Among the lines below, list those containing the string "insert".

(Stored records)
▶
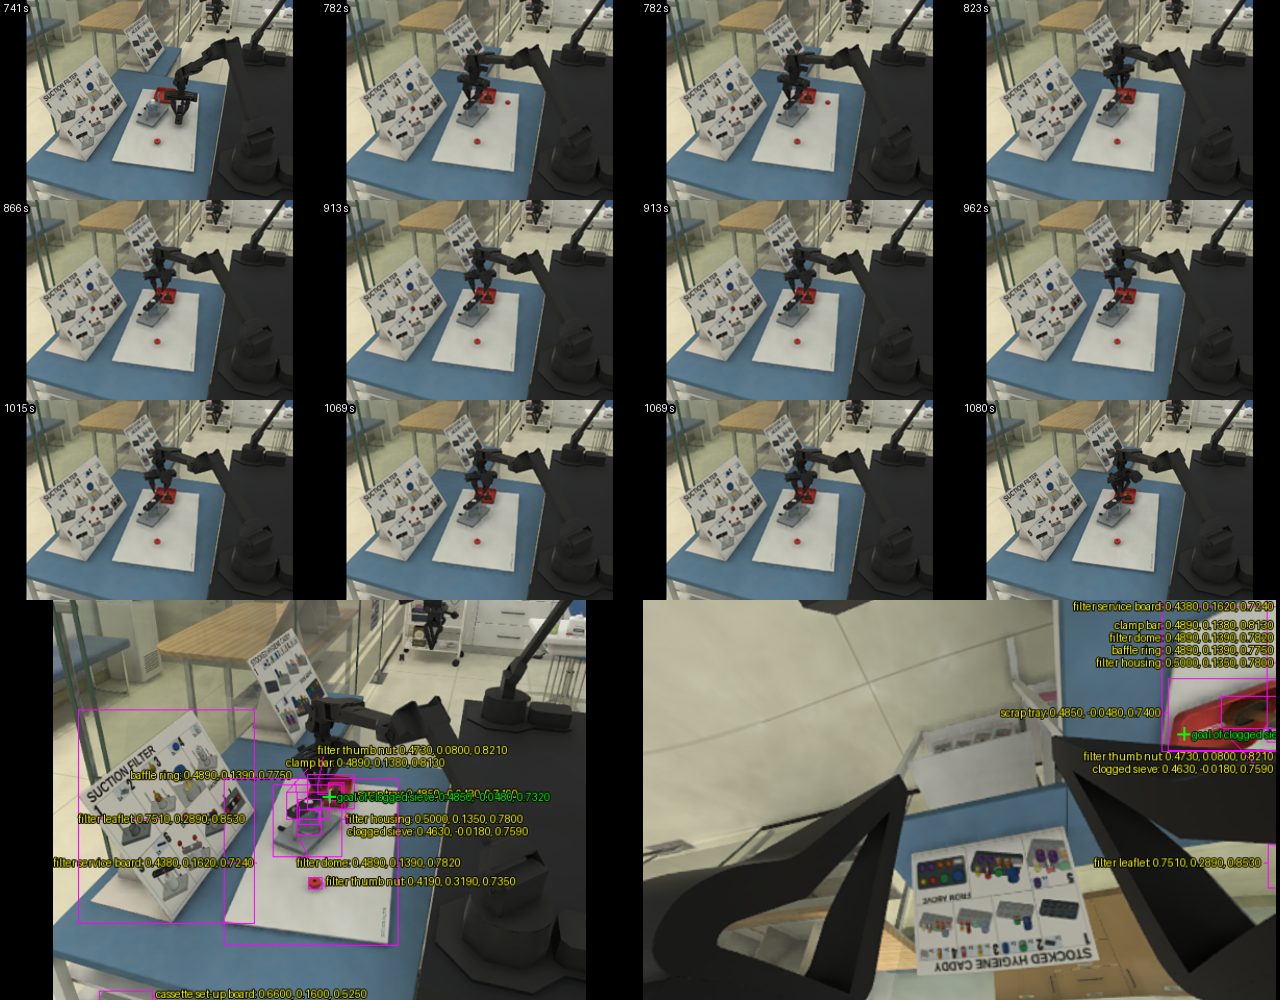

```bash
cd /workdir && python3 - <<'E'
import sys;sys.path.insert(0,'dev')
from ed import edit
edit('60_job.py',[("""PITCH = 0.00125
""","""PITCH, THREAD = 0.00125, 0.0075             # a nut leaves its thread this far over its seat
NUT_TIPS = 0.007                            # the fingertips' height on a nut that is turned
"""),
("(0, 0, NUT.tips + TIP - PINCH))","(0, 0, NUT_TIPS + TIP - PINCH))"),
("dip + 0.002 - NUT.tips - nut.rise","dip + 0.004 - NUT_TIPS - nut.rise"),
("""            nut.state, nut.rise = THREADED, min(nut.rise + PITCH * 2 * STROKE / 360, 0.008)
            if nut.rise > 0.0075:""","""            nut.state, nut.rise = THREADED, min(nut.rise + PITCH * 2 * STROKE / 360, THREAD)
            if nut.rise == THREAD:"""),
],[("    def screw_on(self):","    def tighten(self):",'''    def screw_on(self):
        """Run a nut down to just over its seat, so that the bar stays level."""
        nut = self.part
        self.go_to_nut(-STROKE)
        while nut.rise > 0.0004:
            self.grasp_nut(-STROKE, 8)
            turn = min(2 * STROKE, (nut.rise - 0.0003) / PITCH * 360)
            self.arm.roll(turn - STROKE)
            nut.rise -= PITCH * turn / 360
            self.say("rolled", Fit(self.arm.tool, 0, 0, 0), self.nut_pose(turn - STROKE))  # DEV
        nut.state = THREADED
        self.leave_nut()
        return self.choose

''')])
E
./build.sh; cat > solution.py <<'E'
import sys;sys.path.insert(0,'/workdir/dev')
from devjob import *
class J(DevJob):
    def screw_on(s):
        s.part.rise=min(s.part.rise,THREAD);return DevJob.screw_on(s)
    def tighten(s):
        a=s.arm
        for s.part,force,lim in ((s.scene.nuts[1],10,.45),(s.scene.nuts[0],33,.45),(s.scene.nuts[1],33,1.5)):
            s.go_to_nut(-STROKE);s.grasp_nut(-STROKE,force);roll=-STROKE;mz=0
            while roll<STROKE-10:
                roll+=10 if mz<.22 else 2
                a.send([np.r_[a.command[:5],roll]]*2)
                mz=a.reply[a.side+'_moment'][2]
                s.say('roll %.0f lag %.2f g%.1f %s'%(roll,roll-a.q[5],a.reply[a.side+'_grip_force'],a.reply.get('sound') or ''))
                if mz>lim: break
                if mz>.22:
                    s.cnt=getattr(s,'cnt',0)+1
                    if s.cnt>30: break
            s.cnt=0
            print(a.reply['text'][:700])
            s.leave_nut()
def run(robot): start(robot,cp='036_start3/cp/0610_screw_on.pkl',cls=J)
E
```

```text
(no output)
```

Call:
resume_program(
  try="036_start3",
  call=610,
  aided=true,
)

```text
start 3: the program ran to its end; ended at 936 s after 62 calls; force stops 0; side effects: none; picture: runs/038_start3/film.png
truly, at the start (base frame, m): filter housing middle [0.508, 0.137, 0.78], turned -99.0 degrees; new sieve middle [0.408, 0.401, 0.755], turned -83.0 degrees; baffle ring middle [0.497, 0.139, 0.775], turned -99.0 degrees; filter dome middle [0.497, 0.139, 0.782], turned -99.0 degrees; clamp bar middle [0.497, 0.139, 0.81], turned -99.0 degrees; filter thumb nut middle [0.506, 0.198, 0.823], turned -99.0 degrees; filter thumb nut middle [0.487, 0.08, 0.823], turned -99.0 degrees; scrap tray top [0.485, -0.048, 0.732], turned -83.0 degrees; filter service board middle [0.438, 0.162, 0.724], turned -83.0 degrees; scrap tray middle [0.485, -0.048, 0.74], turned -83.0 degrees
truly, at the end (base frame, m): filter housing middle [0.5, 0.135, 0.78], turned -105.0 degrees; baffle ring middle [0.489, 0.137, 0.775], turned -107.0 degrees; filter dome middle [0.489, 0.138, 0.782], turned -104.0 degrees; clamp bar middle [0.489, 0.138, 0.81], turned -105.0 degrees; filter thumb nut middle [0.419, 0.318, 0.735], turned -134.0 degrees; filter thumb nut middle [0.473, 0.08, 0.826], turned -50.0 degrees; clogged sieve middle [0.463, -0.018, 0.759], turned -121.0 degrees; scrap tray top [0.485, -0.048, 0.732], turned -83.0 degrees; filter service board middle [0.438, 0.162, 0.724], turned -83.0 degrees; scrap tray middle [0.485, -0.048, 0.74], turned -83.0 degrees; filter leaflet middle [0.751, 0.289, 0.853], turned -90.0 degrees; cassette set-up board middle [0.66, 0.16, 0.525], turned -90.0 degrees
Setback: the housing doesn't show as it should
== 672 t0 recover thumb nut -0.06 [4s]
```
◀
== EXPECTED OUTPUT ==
import sys;sys.path.insert(0,'dev')
import sys;sys.path.insert(0,'/workdir/dev')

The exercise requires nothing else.